Читаем Бернард Шоу полностью

«Двух мастеров я видал: Моррис печатал сей труд,

Другой, великий Роден, в глину меня заковал.

Книгу Родену дарю. Росчерк мой, правда, груб —

Святого труда монолит, тленный, я лишь замарал».

Точную руку Родена Шоу весьма высоко ценил. Если говорили, что его бюст работы Родена не похож на свой оригинал, Шоу неизменно возражал: «Я именно такой и есть. Все другие бюсты — тоже я, но в разных ролях».

Книга Чосера хранится сейчас в Роденовском музее в Париже. Мраморный бюст работы Родена стоит в Дублинской муниципальной галерее, бронзовый — в доме Шоу. Здесь же мраморный бюст работы Штробла и статуэтка Трубецкого. Первый бюст, который сделал Трубецкой, сейчас в Нью-Йорке, в фойе театра «Гилд», второй — в галерее Тейта. Скульптура в рост, представляющая Шоу-оратора, где-то затерялась: ни я, ни Шоу не смогли нащупать, где она припрятана.

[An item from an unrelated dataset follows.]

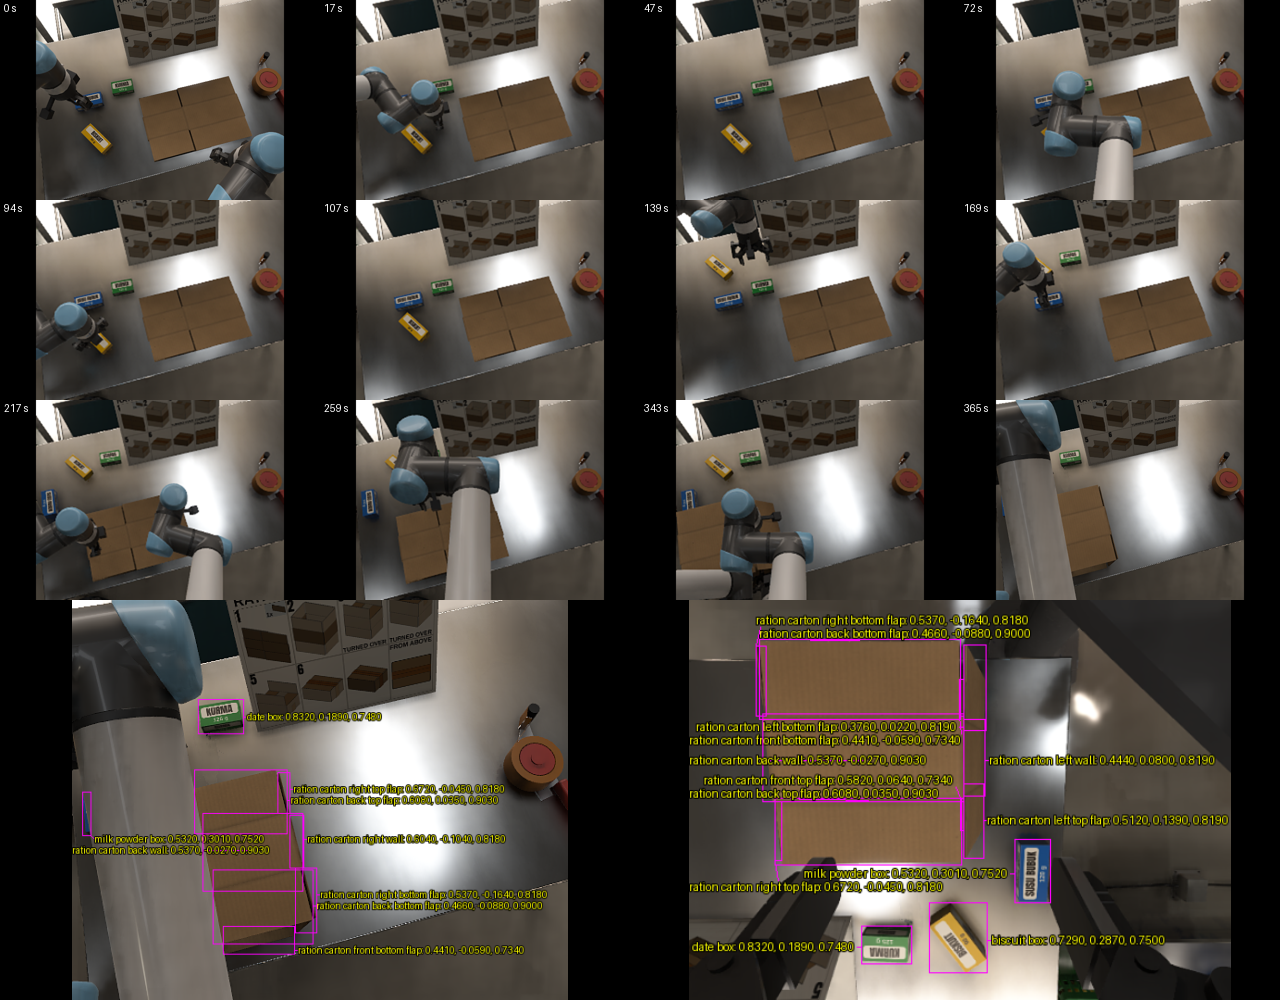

Роден был не единственным французом, кто не слышал даже имени Шоу; запоздалое признание Шоу во Франции словно подтверждает справедливость слов драматурга: в художественном отношении Франция отстает на полвека. Однажды Шоу встретил в Сикстинской капелле Анатоля Франса. Они взгромоздились на леса, похожие на Вавилонскую башню с полотна старой школы. Сооружение поддерживало зашаливший потолок Микеланджело. При ближайшем рассмотрении Шоу и Франс отметили, что фрески выполнены так же тщательно, что и гипсовые барельефы. Анатоль Франс забрался ка рабочий верстак и произнес заранее заготовленную речь, где — как полагается — сказал самые обязательные вещи о железкой руке Анджело, его пламенном сердце и о многом другом в этом же роде, а в заключение процитировал из Теофиля Готье. Шоу недоумевал: под взглядом дельфийской сивиллы человек может думать о Готье! Да как его еще земля носит, как терпит его на себе Вавилонская башня, наконец? Преодолев опасный спуск, Анатоль Франс обернулся к Шоу (он знал только, что это «некий сударь», имени не разобрал) и, извинившись, спросил, с кем имеет честь. «С таким же гением, как вы», — последовал ответ. Французу такие речи говорят только о дурном вкусе, и потрясенный Франс пожал плечами: «Quand on est courtisane on a le droit de s’apoeler marchande de plaisir» [142].

Несколько лет спустя Фабианское общество устроило вечер в честь Анатоля Франса. Председательствовал Шоу, выступивший с похвальным словом Франсу. В самом патетическом месте растроганный Франс вскочил со стула, обнял Шоу и облобызал его. Нетрудно представить, с какой скандальной радостью приняли эту сцену фабианцы. Шоу, пожалуй, расквитался с Франсом за Сикстинскую капеллу.

Греческий и латынь Шоу знал плохо, как и Шекспир. В школе разве чему-нибудь научат? Он говорил бегло только на родном языке, но умел объясниться (и довольно свободно читал) по-французски. В Италии и Испании он разбирал в местных газетах новости, кое-что смыслил и в немецком. Случалось, ему помогала осведомленность в музыке. Однажды члены Союза работников искусства, благодаря которому Шоу не раз выезжал за границу, обедали в миланском кафе. Путешественники решили расплатиться каждый за себя, но скудные познания в итальянском не давали им возможности довести свое решение до сведения официанта.

Обратились за помощью к Шоу. Он глубоко задумался и вдруг вспомнил строку из «Гугенотов» Мейербера: «Ciascun per se, per tutti il ciel» («Каждый за себя, один бог — за всех»). «Ciascun per se», — небрежно объяснил он официанту. «Si, si, signore», — закивал тот головой. Отныне Шоу будет слыть знатоком итальянского.

Скандинавских и славянских языков Шоу себе просто не представлял. Приехав в Стокгольм, он воспользовался случаем и навестил Августа Стриндберга: он хлопотал о том, чтобы Стриндберг назначил переводчиком своих пьес в Англии Уильяма Арчера.

— Арчер мне не симпатизирует, — возражал Стриндберг.

— Ибсену он тоже не симпатизировал, — упирался Шоу, — а все равно не удержался и перевел. Перед поэзией Арчер не устоит, изменит самому себе.

В письме к Арчеру Шоу дословно передал свой разговор со Стриндбергом, который продолжался следующим образом: «Август С. растерянно отмалчивался и посылал бледные улыбки, а Джи-Би-Эс впадал в истерическое красноречие, мешая без разбору французские и немецкие слова. Затем Стриндберг достал часы и объявил по-немецки: «В два часа у меня бывает припадок». Гости вняли деликатному намеку и раскланялись».